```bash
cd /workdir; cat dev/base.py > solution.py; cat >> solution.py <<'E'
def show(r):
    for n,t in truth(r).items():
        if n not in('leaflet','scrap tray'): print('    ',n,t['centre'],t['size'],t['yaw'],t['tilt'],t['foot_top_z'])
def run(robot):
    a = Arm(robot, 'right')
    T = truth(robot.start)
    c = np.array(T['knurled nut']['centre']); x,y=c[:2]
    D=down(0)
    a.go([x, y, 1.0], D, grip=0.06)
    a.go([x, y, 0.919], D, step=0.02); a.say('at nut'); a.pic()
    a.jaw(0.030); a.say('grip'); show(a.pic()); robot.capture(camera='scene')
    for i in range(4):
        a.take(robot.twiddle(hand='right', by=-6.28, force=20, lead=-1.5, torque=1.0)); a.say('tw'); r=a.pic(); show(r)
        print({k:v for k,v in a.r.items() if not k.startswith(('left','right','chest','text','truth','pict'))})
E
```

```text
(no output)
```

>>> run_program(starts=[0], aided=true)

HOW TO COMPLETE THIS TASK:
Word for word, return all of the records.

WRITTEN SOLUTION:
```bash
cd /workdir; cat dev/base.py > solution.py; cat >> solution.py <<'E'
def show(r):
    for n,t in truth(r).items():
        if n not in('leaflet','scrap tray'): print('    ',n,t['centre'],t['size'],t['yaw'],t['tilt'],t['foot_top_z'])
def run(robot):
    a = Arm(robot, 'right')
    T = truth(robot.start)
    c = np.array(T['knurled nut']['centre']); x,y=c[:2]
    D=down(0)
    a.go([x, y, 1.0], D, grip=0.06)
    a.go([x, y, 0.919], D, step=0.02); a.say('at nut'); a.pic()
    a.jaw(0.030); a.say('grip'); show(a.pic()); robot.capture(camera='scene')
    for i in range(4):
        a.take(robot.twiddle(hand='right', by=-6.28, force=20, lead=-1.5, torque=1.0)); a.say('tw'); r=a.pic(); show(r)
        print({k:v for k,v in a.r.items() if not k.startswith(('left','right','chest','text','truth','pict'))})
E
```

```text
(no output)
```

>>> run_program(starts=[0], aided=true)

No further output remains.